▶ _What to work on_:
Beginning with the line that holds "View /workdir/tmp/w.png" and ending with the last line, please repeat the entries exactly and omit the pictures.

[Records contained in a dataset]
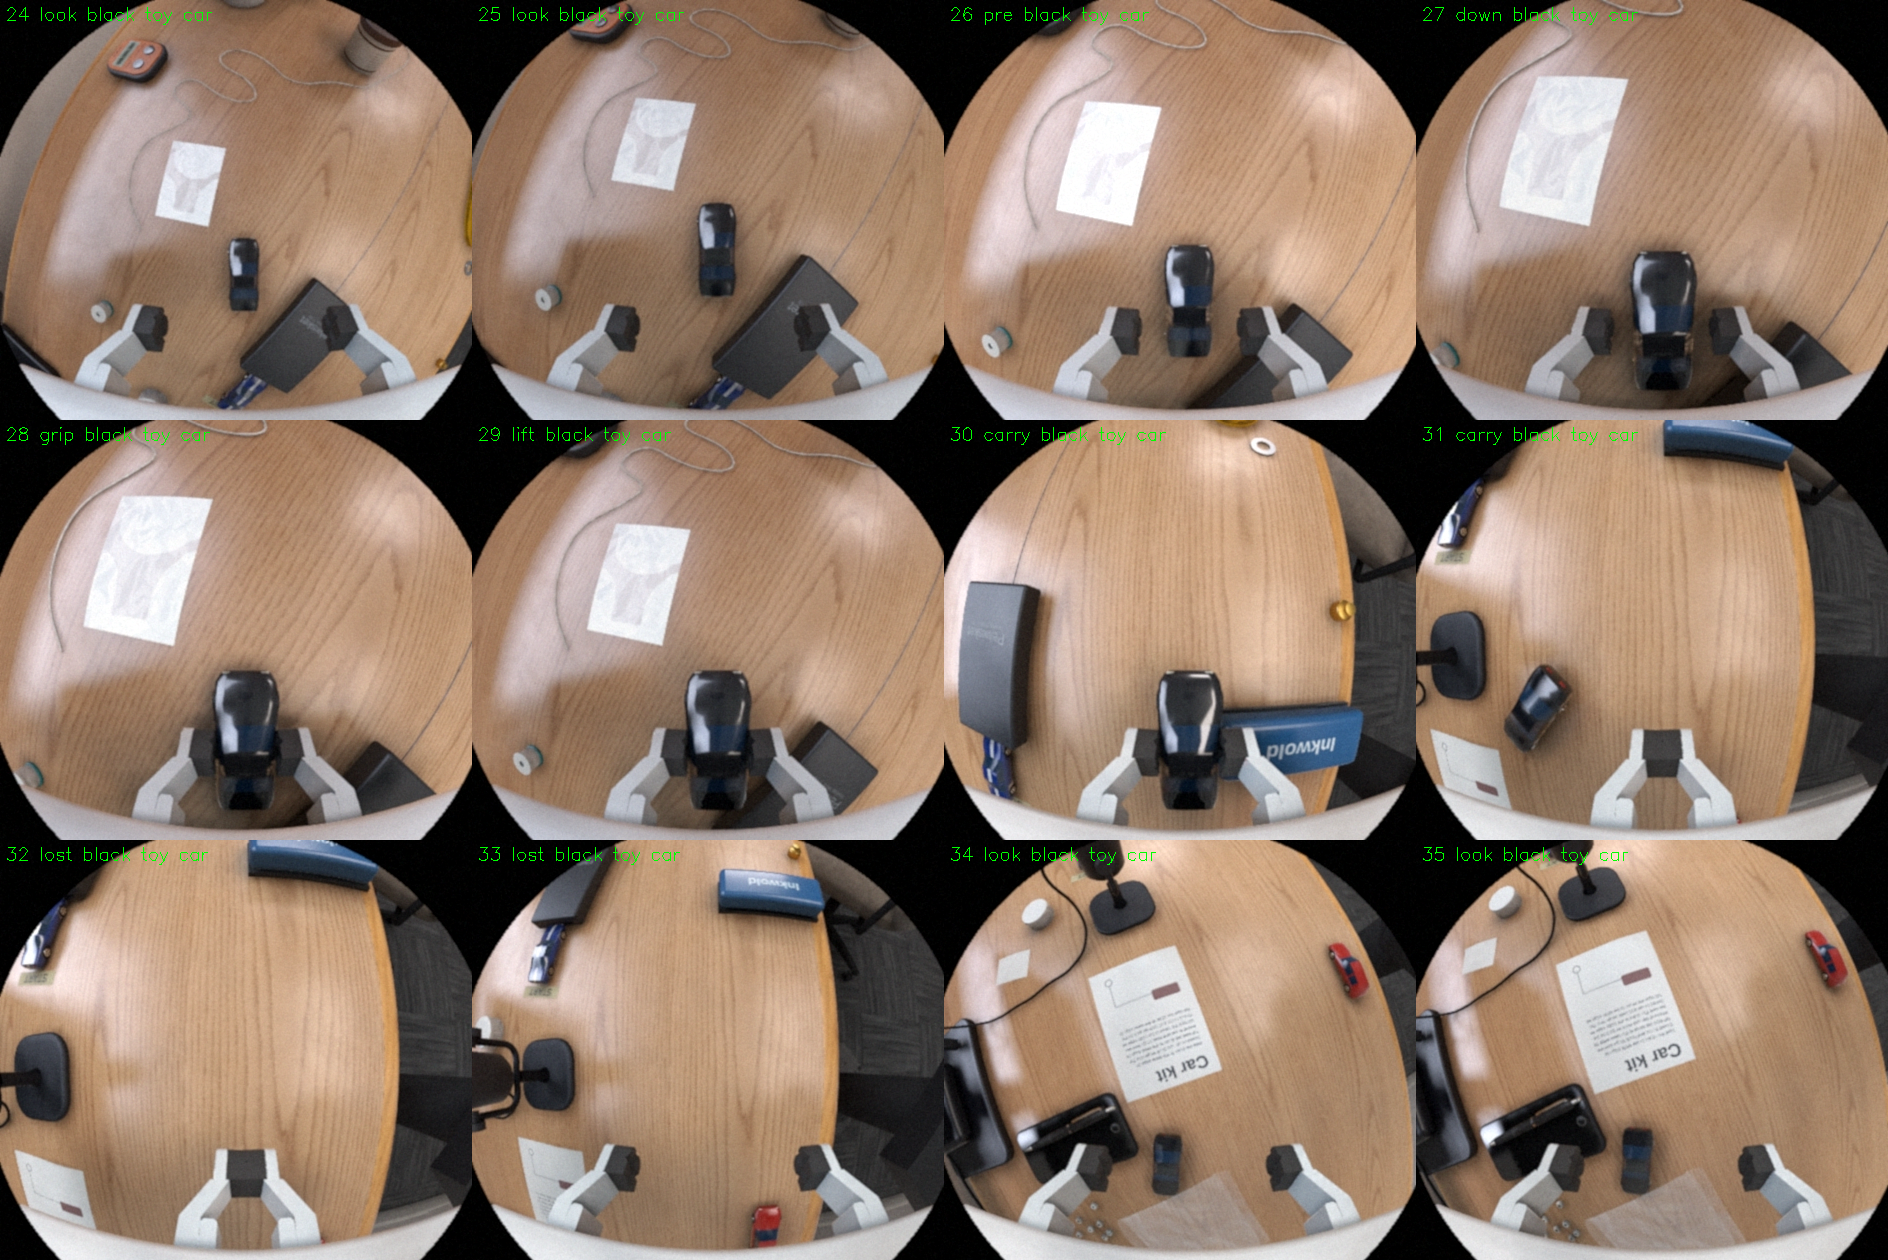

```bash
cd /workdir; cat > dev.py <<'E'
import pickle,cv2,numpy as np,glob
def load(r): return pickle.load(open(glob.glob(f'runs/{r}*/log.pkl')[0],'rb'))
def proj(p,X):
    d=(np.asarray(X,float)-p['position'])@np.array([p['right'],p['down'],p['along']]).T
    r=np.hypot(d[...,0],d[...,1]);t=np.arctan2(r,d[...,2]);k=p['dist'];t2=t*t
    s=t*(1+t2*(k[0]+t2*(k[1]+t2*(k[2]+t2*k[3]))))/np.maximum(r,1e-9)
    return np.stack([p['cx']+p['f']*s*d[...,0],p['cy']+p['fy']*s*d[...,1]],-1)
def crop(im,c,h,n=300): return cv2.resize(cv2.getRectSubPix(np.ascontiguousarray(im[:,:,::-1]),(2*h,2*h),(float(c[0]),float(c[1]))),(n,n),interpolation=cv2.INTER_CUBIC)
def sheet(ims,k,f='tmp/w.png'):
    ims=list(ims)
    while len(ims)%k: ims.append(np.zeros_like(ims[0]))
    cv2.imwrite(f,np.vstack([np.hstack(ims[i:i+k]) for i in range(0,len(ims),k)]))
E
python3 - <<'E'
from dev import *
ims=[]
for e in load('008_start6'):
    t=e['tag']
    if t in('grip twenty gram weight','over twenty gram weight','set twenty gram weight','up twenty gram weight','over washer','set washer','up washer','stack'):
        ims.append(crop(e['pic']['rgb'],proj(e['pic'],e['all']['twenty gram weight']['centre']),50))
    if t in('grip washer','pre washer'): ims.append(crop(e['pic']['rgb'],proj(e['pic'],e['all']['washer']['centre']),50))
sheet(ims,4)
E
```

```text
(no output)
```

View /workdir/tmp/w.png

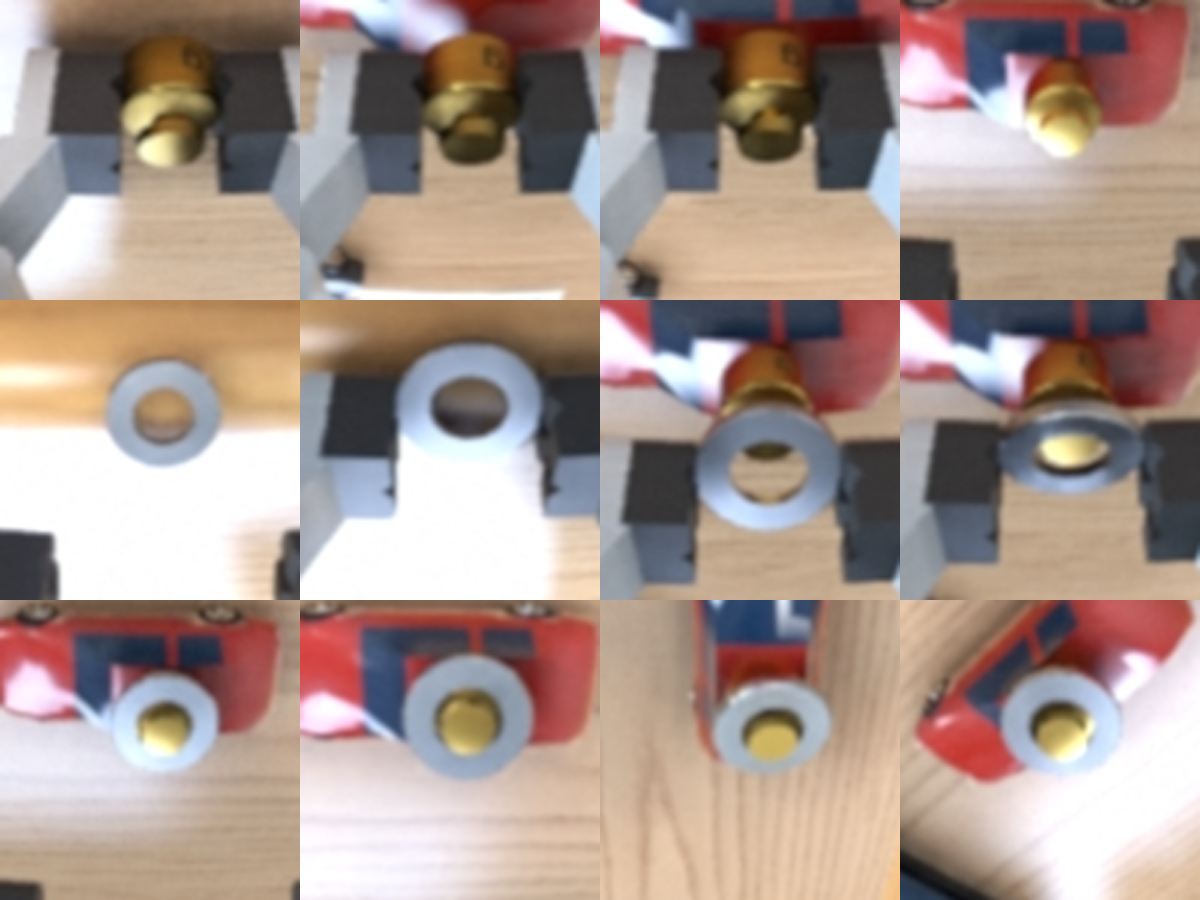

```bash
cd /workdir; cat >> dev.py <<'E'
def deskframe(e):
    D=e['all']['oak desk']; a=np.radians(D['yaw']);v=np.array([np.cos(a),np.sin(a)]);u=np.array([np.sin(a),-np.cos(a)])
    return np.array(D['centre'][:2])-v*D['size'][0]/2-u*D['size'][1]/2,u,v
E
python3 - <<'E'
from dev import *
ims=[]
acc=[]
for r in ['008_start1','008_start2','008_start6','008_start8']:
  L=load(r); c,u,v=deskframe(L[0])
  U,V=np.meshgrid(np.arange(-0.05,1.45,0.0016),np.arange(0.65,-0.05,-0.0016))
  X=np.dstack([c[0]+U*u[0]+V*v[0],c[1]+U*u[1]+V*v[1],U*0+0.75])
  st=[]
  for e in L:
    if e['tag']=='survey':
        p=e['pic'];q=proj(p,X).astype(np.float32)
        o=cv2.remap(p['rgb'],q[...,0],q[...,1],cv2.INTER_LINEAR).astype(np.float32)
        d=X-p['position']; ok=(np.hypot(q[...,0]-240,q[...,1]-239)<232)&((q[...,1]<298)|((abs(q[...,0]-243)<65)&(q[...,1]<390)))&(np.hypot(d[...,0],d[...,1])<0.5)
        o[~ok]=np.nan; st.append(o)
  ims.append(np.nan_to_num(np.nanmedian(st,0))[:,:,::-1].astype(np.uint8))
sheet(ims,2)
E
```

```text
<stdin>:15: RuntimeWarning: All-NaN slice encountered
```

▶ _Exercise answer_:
View /workdir/tmp/w.png


```bash
cd /workdir; cat >> dev.py <<'E'
def deskframe(e):
    D=e['all']['oak desk']; a=np.radians(D['yaw']);v=np.array([np.cos(a),np.sin(a)]);u=np.array([np.sin(a),-np.cos(a)])
    return np.array(D['centre'][:2])-v*D['size'][0]/2-u*D['size'][1]/2,u,v
E
python3 - <<'E'
from dev import *
ims=[]
acc=[]
for r in ['008_start1','008_start2','008_start6','008_start8']:
  L=load(r); c,u,v=deskframe(L[0])
  U,V=np.meshgrid(np.arange(-0.05,1.45,0.0016),np.arange(0.65,-0.05,-0.0016))
  X=np.dstack([c[0]+U*u[0]+V*v[0],c[1]+U*u[1]+V*v[1],U*0+0.75])
  st=[]
  for e in L:
    if e['tag']=='survey':
        p=e['pic'];q=proj(p,X).astype(np.float32)
        o=cv2.remap(p['rgb'],q[...,0],q[...,1],cv2.INTER_LINEAR).astype(np.float32)
        d=X-p['position']; ok=(np.hypot(q[...,0]-240,q[...,1]-239)<232)&((q[...,1]<298)|((abs(q[...,0]-243)<65)&(q[...,1]<390)))&(np.hypot(d[...,0],d[...,1])<0.5)
        o[~ok]=np.nan; st.append(o)
  ims.append(np.nan_to_num(np.nanmedian(st,0))[:,:,::-1].astype(np.uint8))
sheet(ims,2)
E
```

```text
<stdin>:15: RuntimeWarning: All-NaN slice encountered
```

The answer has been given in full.